Canadian home prices are recovering from a pandemic surge in demand, but another 'crunch' could be on the horizon.
First, too many Canadians.
From 2021 to 2023, a whopping 1 million newbies flocked to Canada each year, waving the red maple leaf. That influx had a substantial impact on a housing market already suffering from undersupply due to the pandemic-era rush to buy a home amid historically low mortgage rates.
Now, too few Canadians?
To stem the surge of new people that, apparently, also wanted somewhere to live (go figure), the federal government began curbing immigration in 2024, and the outflow of temporary residents exceeded 660K that year. The outflow continued into 2025, resulting in Canada's first-ever population contraction — and those declining numbers have eased demand for many Canadian housing markets in 2026, especially in the GVA and GTA.
The resulting decrease in housing demand has been one factor helping to keep home price increases stable in recent months.
Still, our rapid population growth over the past few years, combined with not enough housing supply and starts to keep pace, continues to put forward pressure on Canada's future housing supply. Combined with the recent, sudden shift toward lower demand, housing starts are still in jeopardy — builders won't build if there aren't enough buyers to make it financially worthwhile.
So, we're back to the same concern — will there be enough housing to keep pace with demand, allowing Canandian home prices to grow at a more natural pace vs a spike in prices?

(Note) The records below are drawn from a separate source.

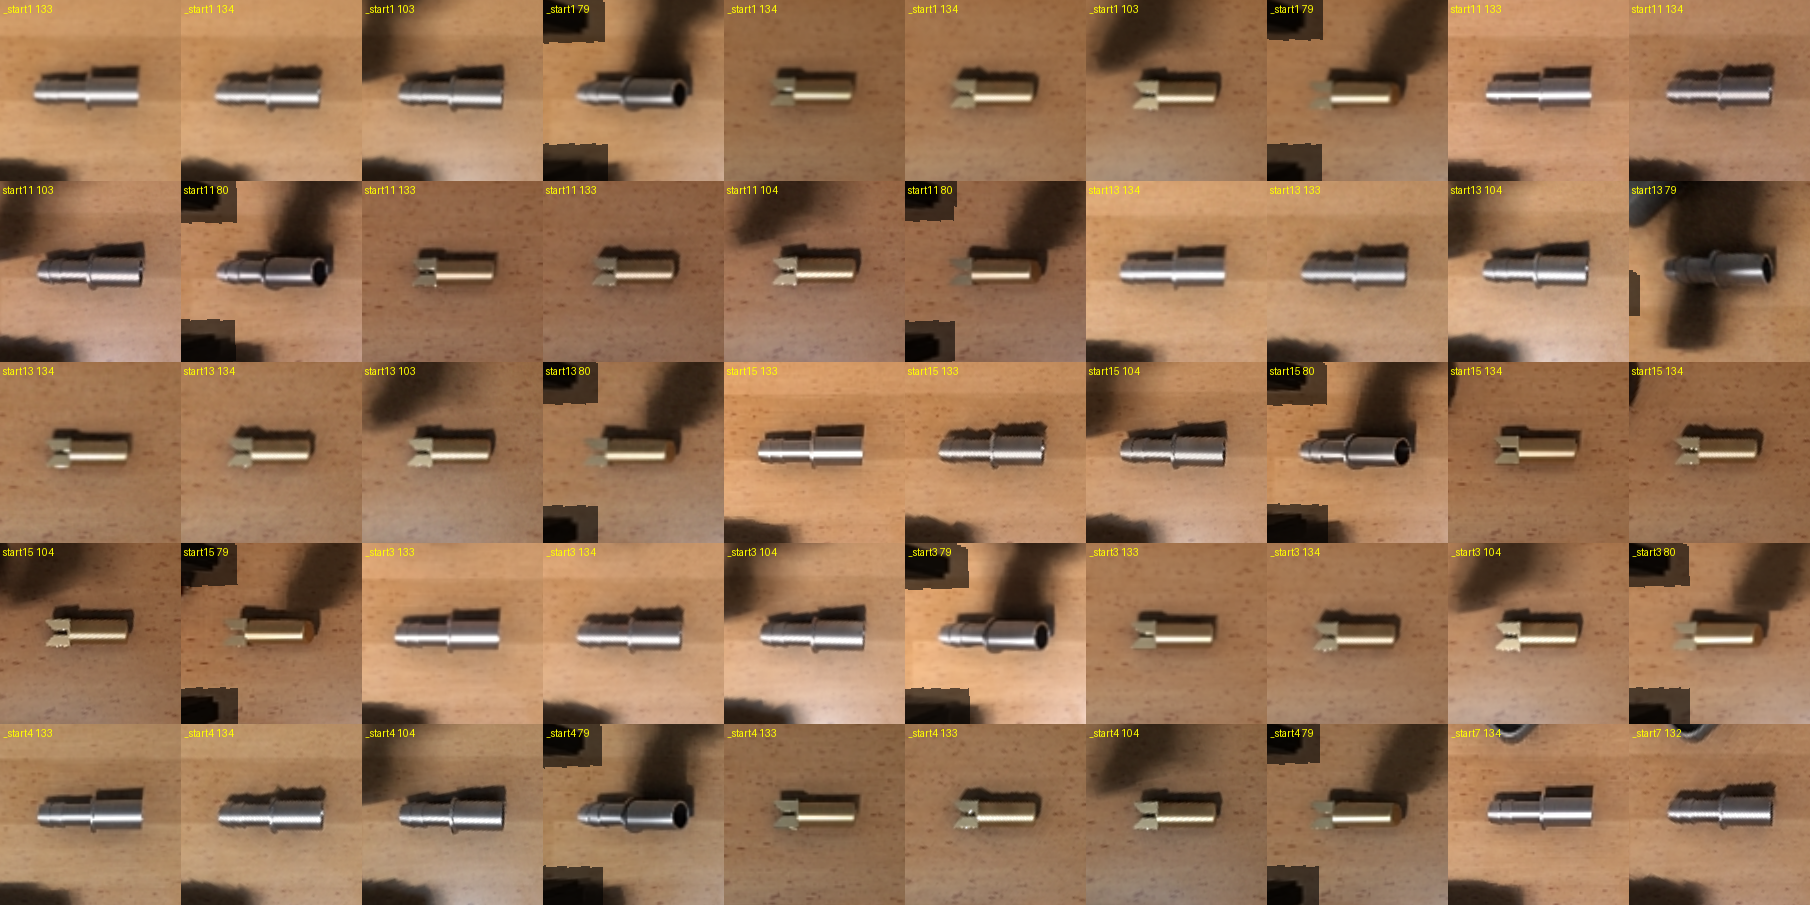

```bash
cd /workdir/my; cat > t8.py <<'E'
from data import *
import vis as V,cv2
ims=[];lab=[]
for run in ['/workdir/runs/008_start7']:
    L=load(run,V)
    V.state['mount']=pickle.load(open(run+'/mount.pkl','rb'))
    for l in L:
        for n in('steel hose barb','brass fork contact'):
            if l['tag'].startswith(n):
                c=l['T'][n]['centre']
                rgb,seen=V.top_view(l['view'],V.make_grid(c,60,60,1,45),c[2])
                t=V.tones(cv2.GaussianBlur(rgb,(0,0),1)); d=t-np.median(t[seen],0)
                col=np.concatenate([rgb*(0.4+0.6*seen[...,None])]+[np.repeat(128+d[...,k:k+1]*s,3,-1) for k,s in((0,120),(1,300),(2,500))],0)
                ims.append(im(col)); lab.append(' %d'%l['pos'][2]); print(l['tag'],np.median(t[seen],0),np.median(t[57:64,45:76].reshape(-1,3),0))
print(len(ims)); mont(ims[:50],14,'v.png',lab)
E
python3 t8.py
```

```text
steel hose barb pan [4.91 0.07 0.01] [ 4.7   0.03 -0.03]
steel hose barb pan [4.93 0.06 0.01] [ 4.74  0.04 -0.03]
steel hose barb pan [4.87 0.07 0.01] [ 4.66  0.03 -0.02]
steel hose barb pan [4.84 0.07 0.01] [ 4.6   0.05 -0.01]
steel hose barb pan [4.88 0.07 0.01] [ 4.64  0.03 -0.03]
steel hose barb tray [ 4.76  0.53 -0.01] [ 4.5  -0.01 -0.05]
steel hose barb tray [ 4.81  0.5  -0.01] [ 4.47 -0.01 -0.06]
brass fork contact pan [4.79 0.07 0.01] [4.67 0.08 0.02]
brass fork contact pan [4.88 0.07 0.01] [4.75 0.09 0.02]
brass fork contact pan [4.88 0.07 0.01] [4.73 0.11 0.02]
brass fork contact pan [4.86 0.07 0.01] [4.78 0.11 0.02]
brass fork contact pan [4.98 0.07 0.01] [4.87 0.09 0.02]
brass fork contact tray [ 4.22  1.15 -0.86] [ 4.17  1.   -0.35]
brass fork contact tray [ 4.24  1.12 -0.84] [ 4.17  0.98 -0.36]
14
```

Several factors are slowing the pace of home building:
- Higher building costs due to recently higher energy prices and tariffs (already impacting the pace of new builds forecast for 2026)
- Less access to supplies as trade routes are impacted by U.S. policy chaos
- Restrictive government taxes and legislation
- Availability of construction labourers
- NIMBYism that impedes middle or high-density construction in established neighbourhoods
Federal, provincial, and city governments are furiously trying to clear the road to increase starts or boost the incentive to improve starts, but they face multiple roadblocks.
NIMBYism (not in my backyard) isn't helping.
The phenomenon of established neighbourhoods resisting increased density in their own backyards (a form of NIMBYism) has become a major, chronic obstacle to building multi-dwelling housing in existing neighbourhoods that could help ease Canada's housing strain.
Calgary and Edmonton, at one point, had some success getting shovels in the ground through quickly introduced legislation that allowed 'missing middle' buildings (2-8-plexes) within established neighbourhoods. However, Calgary (and slowly, other municipalities) have recently moved to repeal those changes amid the resulting NYMBYism backlash; those repeals now threaten access to government housing funds that, ironically, were meant to help cities increase their density.
Ensuring a stable supply of housing without an outsized impact on prices.
Several forces in Canada appear to be at odds, hindering the pace of creating housing inventory needed to meet current and future demand. We're not talking here about housing for low-income needs, which is also very urgent and essential — we're talking about enough housing to meet the general demands of an existing and growing population, keep Canadian home prices at more affordable levels, and avoid spikes and crashes.
Canada is down by over 5 million homes needed by 2030 (on top of annual construction). Slower housing starts threaten to keep home prices chronically elevated unless they are addressed in a reasonable way in the coming years.
The current federal government has launched a Build Canada Homes initiative to help construct approximately 500,000 new homes per year over the next decade (though the jury is out on whether it will actually happen).